Recently, the paper "The multiplier spectrum morphism is generically injective" by Zhuchao Ji (Assistant Professor at the Institute for Theoretical Sciences) and his collaborator,as well as the paper "Rigidity of Steady Solutions to the Navier-Stokes Equations in High Dimensions and its applications" by Jeaheang Bang (Postdoc fellow at the Institute for Theoretical Sciences) and his collaborators, were accepted by the Journal of the European Mathematical Society (JEMS).
The paper "The multiplier spectrum morphism is generically injective" represents a significant advancement in the study of multiplier spectrum in complex dynamics.
The collection of multipliers at periodic points of a rational map on the Riemann sphere is called the multiplier spectrum of that rational map. The multiplier spectrum is one of the most fundamental invariants in complex dynamics. Whether the multiplier spectrum can determine the rational map itself can be regarded as a dynamical version of the "hearing the shape of a drum" problem. Fields Medalist McMullen (Ann Math 1987) proved that, aside from a family of obvious counterexamples, there are only finitely many conjugacy classes of rational maps having the same multiplier spectrum. McMullen further asked is the conjugacy class of a rational map is uniquely determined by its multiplier spectrum. Subsequently, Silverman, Epstein and Pakovich constructed examples showing that the multiplier spectrum does not always uniquely determine the conjugacy class of a rational map. Building on this, Poonen, a member of the American Academy of Arts and Sciences, posed the question: Is it true that outside a low-dimensional subvariety of the moduli space, the conjugacy class of a rational map is uniquely determined by its multiplier spectrum? (i.e., generic injectivity of the multiplier spectrum).

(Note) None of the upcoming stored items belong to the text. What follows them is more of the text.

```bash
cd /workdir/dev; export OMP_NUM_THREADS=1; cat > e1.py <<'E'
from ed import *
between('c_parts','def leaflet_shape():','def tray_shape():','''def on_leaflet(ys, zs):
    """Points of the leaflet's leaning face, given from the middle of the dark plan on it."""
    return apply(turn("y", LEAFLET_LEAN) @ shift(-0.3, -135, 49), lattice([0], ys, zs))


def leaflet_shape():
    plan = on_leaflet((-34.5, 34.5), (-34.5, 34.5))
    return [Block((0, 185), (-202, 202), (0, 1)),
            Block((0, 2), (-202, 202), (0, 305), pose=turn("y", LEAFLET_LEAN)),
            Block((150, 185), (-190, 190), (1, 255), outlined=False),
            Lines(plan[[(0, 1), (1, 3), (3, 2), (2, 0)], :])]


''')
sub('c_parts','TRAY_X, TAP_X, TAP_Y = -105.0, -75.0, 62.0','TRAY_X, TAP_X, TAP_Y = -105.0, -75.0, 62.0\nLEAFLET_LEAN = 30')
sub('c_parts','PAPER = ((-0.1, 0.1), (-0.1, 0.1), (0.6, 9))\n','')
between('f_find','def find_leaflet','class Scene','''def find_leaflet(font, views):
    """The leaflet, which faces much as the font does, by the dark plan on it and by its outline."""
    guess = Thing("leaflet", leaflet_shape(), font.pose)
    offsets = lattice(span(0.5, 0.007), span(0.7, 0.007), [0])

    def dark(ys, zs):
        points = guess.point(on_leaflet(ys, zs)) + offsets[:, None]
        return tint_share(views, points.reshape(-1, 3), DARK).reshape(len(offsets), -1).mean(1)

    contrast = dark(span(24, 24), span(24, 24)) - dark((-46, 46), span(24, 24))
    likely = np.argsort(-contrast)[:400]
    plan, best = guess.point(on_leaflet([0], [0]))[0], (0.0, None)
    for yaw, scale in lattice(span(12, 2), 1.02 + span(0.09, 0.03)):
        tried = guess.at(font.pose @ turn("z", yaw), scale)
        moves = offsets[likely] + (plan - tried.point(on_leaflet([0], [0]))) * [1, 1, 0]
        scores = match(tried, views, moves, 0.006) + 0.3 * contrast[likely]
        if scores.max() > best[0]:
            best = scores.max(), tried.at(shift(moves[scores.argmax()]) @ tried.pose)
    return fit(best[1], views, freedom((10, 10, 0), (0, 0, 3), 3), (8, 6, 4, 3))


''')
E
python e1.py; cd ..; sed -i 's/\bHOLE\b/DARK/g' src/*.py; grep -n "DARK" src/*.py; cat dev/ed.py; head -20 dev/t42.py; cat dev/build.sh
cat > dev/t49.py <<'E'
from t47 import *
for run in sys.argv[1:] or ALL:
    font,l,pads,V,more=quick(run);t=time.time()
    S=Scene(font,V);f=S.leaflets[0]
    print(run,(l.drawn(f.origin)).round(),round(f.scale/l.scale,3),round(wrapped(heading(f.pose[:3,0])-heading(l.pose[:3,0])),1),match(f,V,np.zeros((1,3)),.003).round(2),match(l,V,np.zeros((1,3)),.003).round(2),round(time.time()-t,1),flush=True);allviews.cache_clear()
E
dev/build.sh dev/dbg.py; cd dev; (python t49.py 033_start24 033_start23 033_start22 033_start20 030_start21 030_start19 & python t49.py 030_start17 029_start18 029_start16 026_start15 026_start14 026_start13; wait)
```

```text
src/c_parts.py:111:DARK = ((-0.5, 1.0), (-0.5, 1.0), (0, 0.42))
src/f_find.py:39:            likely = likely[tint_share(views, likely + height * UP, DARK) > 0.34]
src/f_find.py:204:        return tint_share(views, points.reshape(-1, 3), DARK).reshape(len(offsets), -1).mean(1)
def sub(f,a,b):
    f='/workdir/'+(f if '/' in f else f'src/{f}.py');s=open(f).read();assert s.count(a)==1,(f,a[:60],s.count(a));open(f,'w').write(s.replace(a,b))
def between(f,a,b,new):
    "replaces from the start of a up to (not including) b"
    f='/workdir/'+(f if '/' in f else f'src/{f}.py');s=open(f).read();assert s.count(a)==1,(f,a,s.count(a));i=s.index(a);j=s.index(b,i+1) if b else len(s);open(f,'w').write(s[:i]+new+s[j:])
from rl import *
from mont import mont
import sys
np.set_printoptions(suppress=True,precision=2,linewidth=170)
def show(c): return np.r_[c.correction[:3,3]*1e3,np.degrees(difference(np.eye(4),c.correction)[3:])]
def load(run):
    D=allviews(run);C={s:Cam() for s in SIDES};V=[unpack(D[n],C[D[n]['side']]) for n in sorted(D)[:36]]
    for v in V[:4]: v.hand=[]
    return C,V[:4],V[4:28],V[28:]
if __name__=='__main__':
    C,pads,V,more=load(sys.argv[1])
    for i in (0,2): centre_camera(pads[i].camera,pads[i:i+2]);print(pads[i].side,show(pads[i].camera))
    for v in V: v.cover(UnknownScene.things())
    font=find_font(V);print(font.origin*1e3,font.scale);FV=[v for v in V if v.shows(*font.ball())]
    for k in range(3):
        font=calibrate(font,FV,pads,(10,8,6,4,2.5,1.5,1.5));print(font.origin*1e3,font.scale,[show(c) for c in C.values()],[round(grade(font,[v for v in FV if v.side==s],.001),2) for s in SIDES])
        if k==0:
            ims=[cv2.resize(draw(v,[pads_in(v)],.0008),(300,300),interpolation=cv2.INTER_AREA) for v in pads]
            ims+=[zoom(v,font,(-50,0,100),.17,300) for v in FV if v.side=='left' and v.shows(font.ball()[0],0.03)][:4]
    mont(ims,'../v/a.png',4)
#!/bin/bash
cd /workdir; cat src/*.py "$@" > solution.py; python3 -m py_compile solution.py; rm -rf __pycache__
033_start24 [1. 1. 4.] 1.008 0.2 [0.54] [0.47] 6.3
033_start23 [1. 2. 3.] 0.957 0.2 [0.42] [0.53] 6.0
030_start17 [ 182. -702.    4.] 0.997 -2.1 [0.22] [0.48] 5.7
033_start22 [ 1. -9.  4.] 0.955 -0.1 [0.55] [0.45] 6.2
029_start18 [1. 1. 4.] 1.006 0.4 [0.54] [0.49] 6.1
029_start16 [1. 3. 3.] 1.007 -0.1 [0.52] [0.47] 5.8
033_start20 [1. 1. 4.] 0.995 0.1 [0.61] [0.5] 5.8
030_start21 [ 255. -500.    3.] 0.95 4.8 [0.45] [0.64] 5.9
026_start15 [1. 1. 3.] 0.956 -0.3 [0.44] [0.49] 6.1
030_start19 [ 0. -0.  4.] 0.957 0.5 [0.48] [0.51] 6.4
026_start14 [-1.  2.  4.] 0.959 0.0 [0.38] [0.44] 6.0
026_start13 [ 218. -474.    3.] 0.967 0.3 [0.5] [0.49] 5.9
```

In this paper, Ji and Xie proved the generic injectivity of the multiplier spectrum, fully resolving Poonen's question and providing a positive answer to McMullen's problem. This marks the first major breakthrough in nearly four decades since the problem was posed. The proof integrates methods from number theory, algebraic geometry, and dynamical systems, with a key step being the establishment of a connection between the multiplier spectrum and the Dynamical André-Oort conjecture. The Dynamical André-Oort conjecture was proposed by Baker and DeMarco (member of the National Academy of Sciences) in 2013, which is a central conjecture in arithmetic dynamics. Ji and Xie resolved the curve case of this conjecture in a 2023 preprint.
The paper "Rigidity of Steady Solutions to the Navier-Stokes Equations in High Dimensions and its applications" represents important progress has been made in the study of the stationary Navier-Stokes equation.
The authors proved that any solutions to the stationary Navier-Stokes equations without any external force in the entire Euclidean space, excluding a possible singular point, must be identically zero if the solution satisfies a scaling invariant bound (which is in fact (-1)-homogeneous) when the dimension is four or higher.
Understanding solutions with scale-invariant bounds is central to the regularity theory of the Navier-Stokes equation. Notably, the five dimensional stationary case shares the same scaling dimension as the three-dimensional evolutionary case. A singular stationary solution with scale-invariant bounds would have finite Dirichlet energy in five or higher dimensions and serve as a counterexample to the regularity of weak solutions. Determining whether such singular solutions exist was listed as an open problem by Vladimir Šverák (2011).
Kim-Kozono (2006) and Tsai-Šverák (1998, 2011) removed this possibility under smallness or self-similarity assumptions. In the present work, our group removed this possibility without assuming either smallness nor self-similarity, thereby providing a complete answer to Šverák’s open problem. As applications, we established a removable singularity result without any smallness, and we also identified leading-order terms at infinity of solutions in an exterior domain with the critical decay rate.
Our main idea is to employ weighted energy estimates in conjunction with the equation of head pressure, which is the same quantity as in Bernoulli's principle familiar from high-school physics.